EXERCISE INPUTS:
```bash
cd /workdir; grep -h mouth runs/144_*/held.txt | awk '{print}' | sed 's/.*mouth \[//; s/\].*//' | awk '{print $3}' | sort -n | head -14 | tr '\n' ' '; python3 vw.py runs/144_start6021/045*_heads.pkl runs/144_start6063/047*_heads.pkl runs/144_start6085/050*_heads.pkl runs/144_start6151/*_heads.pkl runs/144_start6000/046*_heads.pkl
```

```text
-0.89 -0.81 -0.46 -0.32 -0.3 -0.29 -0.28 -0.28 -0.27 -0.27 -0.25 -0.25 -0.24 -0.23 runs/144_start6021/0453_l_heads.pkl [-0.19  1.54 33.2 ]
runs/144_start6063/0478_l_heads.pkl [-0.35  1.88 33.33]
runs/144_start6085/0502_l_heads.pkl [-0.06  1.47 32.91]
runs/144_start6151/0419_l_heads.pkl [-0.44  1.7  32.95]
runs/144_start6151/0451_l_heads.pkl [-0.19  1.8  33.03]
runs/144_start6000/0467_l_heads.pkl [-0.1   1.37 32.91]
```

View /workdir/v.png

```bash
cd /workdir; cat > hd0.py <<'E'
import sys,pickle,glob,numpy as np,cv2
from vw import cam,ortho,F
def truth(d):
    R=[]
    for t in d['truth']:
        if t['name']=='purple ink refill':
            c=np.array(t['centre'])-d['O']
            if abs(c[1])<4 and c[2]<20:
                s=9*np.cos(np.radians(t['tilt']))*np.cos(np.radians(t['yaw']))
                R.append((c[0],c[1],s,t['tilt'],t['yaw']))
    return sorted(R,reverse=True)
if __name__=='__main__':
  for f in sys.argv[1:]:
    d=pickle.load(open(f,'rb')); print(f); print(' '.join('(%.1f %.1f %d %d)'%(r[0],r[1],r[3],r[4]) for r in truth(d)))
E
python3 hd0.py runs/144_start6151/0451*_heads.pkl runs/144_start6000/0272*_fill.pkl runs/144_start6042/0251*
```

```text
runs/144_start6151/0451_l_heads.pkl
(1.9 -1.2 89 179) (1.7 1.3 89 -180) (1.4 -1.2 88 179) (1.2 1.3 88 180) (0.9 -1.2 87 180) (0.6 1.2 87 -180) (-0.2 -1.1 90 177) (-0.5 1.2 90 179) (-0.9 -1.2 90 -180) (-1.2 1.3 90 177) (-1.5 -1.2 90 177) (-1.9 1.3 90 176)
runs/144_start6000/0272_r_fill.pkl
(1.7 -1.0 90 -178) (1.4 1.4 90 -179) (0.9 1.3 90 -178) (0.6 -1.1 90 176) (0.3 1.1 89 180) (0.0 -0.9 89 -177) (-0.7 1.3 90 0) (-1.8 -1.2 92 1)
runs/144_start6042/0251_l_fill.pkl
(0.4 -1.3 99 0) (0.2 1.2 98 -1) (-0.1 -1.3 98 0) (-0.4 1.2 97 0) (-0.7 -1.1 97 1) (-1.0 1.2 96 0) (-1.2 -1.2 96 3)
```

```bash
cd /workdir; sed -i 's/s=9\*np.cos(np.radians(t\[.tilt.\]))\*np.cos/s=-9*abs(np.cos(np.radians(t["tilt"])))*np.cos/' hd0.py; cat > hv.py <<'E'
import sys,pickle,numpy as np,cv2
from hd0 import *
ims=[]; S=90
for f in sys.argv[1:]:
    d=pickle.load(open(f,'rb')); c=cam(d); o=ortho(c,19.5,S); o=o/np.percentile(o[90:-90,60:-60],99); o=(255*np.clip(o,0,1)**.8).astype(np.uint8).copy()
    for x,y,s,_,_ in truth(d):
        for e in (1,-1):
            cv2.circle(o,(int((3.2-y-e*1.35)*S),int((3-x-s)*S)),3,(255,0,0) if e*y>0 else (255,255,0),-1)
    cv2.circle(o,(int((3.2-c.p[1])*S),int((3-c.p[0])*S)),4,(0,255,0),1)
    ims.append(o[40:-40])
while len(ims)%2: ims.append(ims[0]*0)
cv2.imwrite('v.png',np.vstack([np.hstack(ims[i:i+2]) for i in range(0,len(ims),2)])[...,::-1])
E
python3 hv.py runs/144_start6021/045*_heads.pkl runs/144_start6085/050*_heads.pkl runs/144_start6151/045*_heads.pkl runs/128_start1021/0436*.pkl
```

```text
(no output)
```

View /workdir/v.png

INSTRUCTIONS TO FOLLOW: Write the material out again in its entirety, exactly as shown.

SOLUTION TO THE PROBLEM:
```bash
cd /workdir; grep -h mouth runs/144_*/held.txt | awk '{print}' | sed 's/.*mouth \[//; s/\].*//' | awk '{print $3}' | sort -n | head -14 | tr '\n' ' '; python3 vw.py runs/144_start6021/045*_heads.pkl runs/144_start6063/047*_heads.pkl runs/144_start6085/050*_heads.pkl runs/144_start6151/*_heads.pkl runs/144_start6000/046*_heads.pkl
```

```text
-0.89 -0.81 -0.46 -0.32 -0.3 -0.29 -0.28 -0.28 -0.27 -0.27 -0.25 -0.25 -0.24 -0.23 runs/144_start6021/0453_l_heads.pkl [-0.19  1.54 33.2 ]
runs/144_start6063/0478_l_heads.pkl [-0.35  1.88 33.33]
runs/144_start6085/0502_l_heads.pkl [-0.06  1.47 32.91]
runs/144_start6151/0419_l_heads.pkl [-0.44  1.7  32.95]
runs/144_start6151/0451_l_heads.pkl [-0.19  1.8  33.03]
runs/144_start6000/0467_l_heads.pkl [-0.1   1.37 32.91]
```

View /workdir/v.png

```bash
cd /workdir; cat > hd0.py <<'E'
import sys,pickle,glob,numpy as np,cv2
from vw import cam,ortho,F
def truth(d):
    R=[]
    for t in d['truth']:
        if t['name']=='purple ink refill':
            c=np.array(t['centre'])-d['O']
            if abs(c[1])<4 and c[2]<20:
                s=9*np.cos(np.radians(t['tilt']))*np.cos(np.radians(t['yaw']))
                R.append((c[0],c[1],s,t['tilt'],t['yaw']))
    return sorted(R,reverse=True)
if __name__=='__main__':
  for f in sys.argv[1:]:
    d=pickle.load(open(f,'rb')); print(f); print(' '.join('(%.1f %.1f %d %d)'%(r[0],r[1],r[3],r[4]) for r in truth(d)))
E
python3 hd0.py runs/144_start6151/0451*_heads.pkl runs/144_start6000/0272*_fill.pkl runs/144_start6042/0251*
```

```text
runs/144_start6151/0451_l_heads.pkl
(1.9 -1.2 89 179) (1.7 1.3 89 -180) (1.4 -1.2 88 179) (1.2 1.3 88 180) (0.9 -1.2 87 180) (0.6 1.2 87 -180) (-0.2 -1.1 90 177) (-0.5 1.2 90 179) (-0.9 -1.2 90 -180) (-1.2 1.3 90 177) (-1.5 -1.2 90 177) (-1.9 1.3 90 176)
runs/144_start6000/0272_r_fill.pkl
(1.7 -1.0 90 -178) (1.4 1.4 90 -179) (0.9 1.3 90 -178) (0.6 -1.1 90 176) (0.3 1.1 89 180) (0.0 -0.9 89 -177) (-0.7 1.3 90 0) (-1.8 -1.2 92 1)
runs/144_start6042/0251_l_fill.pkl
(0.4 -1.3 99 0) (0.2 1.2 98 -1) (-0.1 -1.3 98 0) (-0.4 1.2 97 0) (-0.7 -1.1 97 1) (-1.0 1.2 96 0) (-1.2 -1.2 96 3)
```

```bash
cd /workdir; sed -i 's/s=9\*np.cos(np.radians(t\[.tilt.\]))\*np.cos/s=-9*abs(np.cos(np.radians(t["tilt"])))*np.cos/' hd0.py; cat > hv.py <<'E'
import sys,pickle,numpy as np,cv2
from hd0 import *
ims=[]; S=90
for f in sys.argv[1:]:
    d=pickle.load(open(f,'rb')); c=cam(d); o=ortho(c,19.5,S); o=o/np.percentile(o[90:-90,60:-60],99); o=(255*np.clip(o,0,1)**.8).astype(np.uint8).copy()
    for x,y,s,_,_ in truth(d):
        for e in (1,-1):
            cv2.circle(o,(int((3.2-y-e*1.35)*S),int((3-x-s)*S)),3,(255,0,0) if e*y>0 else (255,255,0),-1)
    cv2.circle(o,(int((3.2-c.p[1])*S),int((3-c.p[0])*S)),4,(0,255,0),1)
    ims.append(o[40:-40])
while len(ims)%2: ims.append(ims[0]*0)
cv2.imwrite('v.png',np.vstack([np.hstack(ims[i:i+2]) for i in range(0,len(ims),2)])[...,::-1])
E
python3 hv.py runs/144_start6021/045*_heads.pkl runs/144_start6085/050*_heads.pkl runs/144_start6151/045*_heads.pkl runs/128_start1021/0436*.pkl
```

```text
(no output)
```

View /workdir/v.png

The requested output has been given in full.